Na Casa dos Comuns, a câmara baixa do Parlamento britânico (na câmara alta têm assento os lordes), defendeu o acolhimento das três mil crianças sírias que chegaram à Europa sem família.

Foi a primeira da sua família a chegar à Universidade. Não deu o tempo por perdido. Em Cambridge, licenciou-se em Estudos Políticos e Sociais e, no London School of Economics, aprofundou os conhecimentos numa área diametralmente oposta.

Ainda jovem, trabalhou na primeira campanha eleitoral de Barack Obama. O seu perfil e a paixão por causas sociais fizeram-na subir na Oxfam, organização internacional fundada em Inglaterra, em 1942, por um grupo de intelectuais, activistas e académicos de Oxford, liderado pelo cónego Theodore Richard Milford, com o objectivo de convencer o Governo britânico a permitir o envio de alimentos às populações famintas da Grécia, então ocupada pelos Nazis.

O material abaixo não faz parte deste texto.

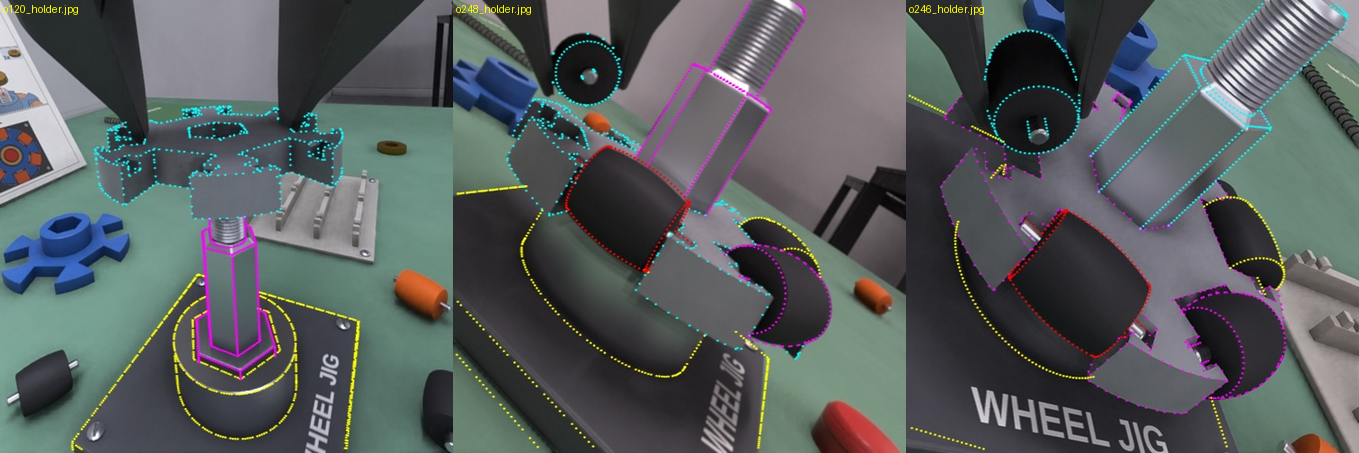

Hoje as causas são outras e Jo Cox estava embrenhada nelas até à medula, tal como o marido, Brendan Cox, antigo executivo da organização não-governamental Save the Children e conselheiro do Partido Trabalhista. Trabalhavam em duas frentes pelas crianças. A sua atenção estava, nos últimos tempos, centrada na Síria. Nos meninos que a guerra fizera órfãos, que separara das famílias, muitas delas acabaram por vir parar à Europa sozinhas.

Pelas crianças sírias e pelo seu direito a um tecto, que lhes assegurasse cuidados e afectos, bateu-se no Parlamento Britânico. A sua eleição como deputada em 2015 levou-a para o grupo parlamentar "Amigos da Síria", que co-presidiu e onde se discutia a abordagem britânica à guerra civil no país de Bashar al-Assad. Como deputada, posicionou-se sempre a favor da imigração e da diversidade, dois dos ingredientes que fortaleceram o Reino Unido.

"As nossas comunidades foram profundamente beneficiadas pela imigração, seja de católicos irlandeses ou de muçulmanos de Gujarat, na Índia, ou do Paquistão", afirmou, em Junho do ano passado, num dos primeiros discursos que fez na casa das leis.

Na quinta-feira, 15, Cox regressou ao seu condado natal, em West Yorshire, para fazer campanha contra a saída do Reino Unido da União Europeia. Passavam poucos minutos da uma da tarde, quando, acompanhada pelo seu assistente, saiu da Biblioteca de Birstall, na Market Street, depois de um encontro com moradores. A partir daqui os relatos são difusos e ainda imprecisos. Há quem diga que foi baleada depois de intervir numa discussão, tentando apaziguar os envolvidos na contenda; há relatos da aproximação de um homem que lhe desferiu três tiros e, depois, com ela já no chão, continuou a agressão com uma arma branca.

"Perdemos uma mulher maravilhosa, perdemos uma deputada maravilhosa, mas a nossa democracia continuará. O seu trabalho perdurará. Enquanto estamos de luto, trabalharemos em nome da sua memória para chegarmos a um mundo melhor para o qual ela passou a vida a trabalhar", testemunhou o líder do Partido Trabalhista Jeremy Corbyn, enfatizando o retrato feito pelo primeiro-ministro britânico, David Cameron: "Perdemos uma grande estrela. Ela era uma grande deputada em luta com uma compaixão enorme, com um grande coração".

O agressor, descrito como um sujeito pacato, sem emprego e sem carro, que fazia a vida ajudando os vizinhos nas tarefas de jardinagem, terá gritado repetidamente "Britain, first" (nome de um partido de extrema-direita, anti imigração), enquanto desferia os tiros e a apunhalava. Não fugiu, não resistiu. Manteve-se deitado, manietado pela polícia, cara voltada para o chão. Em silêncio, encolhido pelo ódio. Morto por dentro. Mais morto do que Cox. Ela viverá nos filhos que gerou, no trabalho que desenvolveu, no exemplo que deu.

Pouco depois de conhecida a morte, o marido de Jo escreveu aquele que podia ser o testamento político da mulher. "Ela quereria duas coisas acima de tudo. A primeira, que os nossos preciosos filhos sejam banhados em amor. E, em segundo lugar, que nos unamos na luta contra o ódio que a matou. O ódio não tem credo, raça ou religião. É venenoso".

Absorver estas palavras é a melhor forma de homenagear uma "mulher que acreditava num mundo melhor e se bateu por ele todos os dias" e de lembrar todas as vítimas do ódio, quer seja no Reino Unido, em Orlando, ou noutro qualquer lugar do mundo.